Production of Hepatitis B Vaccine| Its Process with Diagram

Hepatitis is a viral disease that causes acute and chronic liver infections.

It is one of the deadly virus infections which affects almost 7 million people a year.

This severe and contagious disorder can be prevented by the use of hepatitis-B vaccination.

The hepatitis B vaccine was produced previously by the use of the live hepatitis virus.

This version of the vaccine was a live vaccine as it had viral particles which are devoid of virulence.

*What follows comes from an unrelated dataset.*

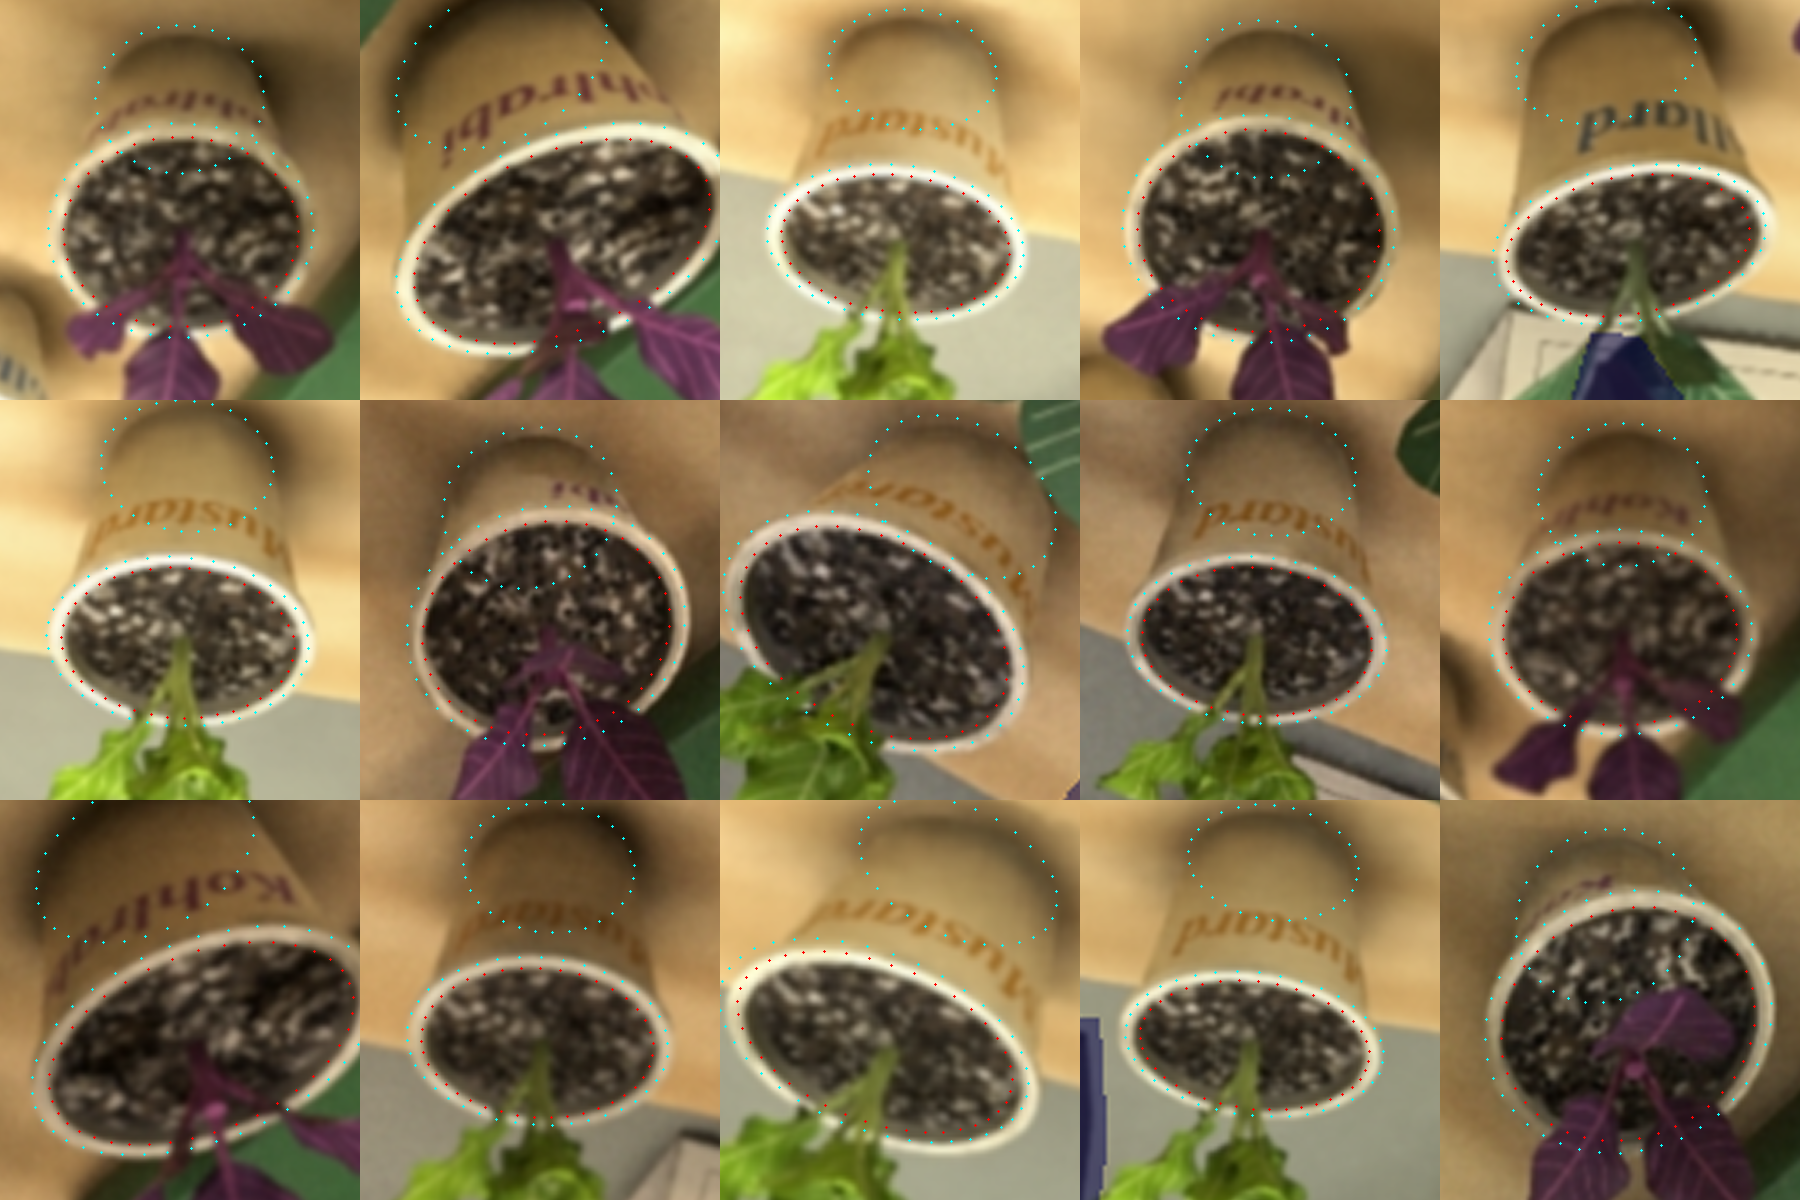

The virulence is removed by attenuation so that they are no longer pathogenic. So, when introduced into the body, the body’s immune system develops antibodies to combat them. Thus the immunity to new infection develops.

But these vaccines are unsafe and non-reliable due to problems of emergence of virulence in immune-compromised patients.

Also, there is a trend of decline in the immunity of humans.

So once administered, the vaccines can turn virulent and cause infection.

To avoid this and provide effective prevention, hepatitis-B subunit vaccines are used.

These vaccines are manufactured using genetic engineering technology.

The subunits vaccines are the antigens of the virus and can evoke an immune reaction.

Further, these subunits are not the virus as a whole, so no chances of virulence.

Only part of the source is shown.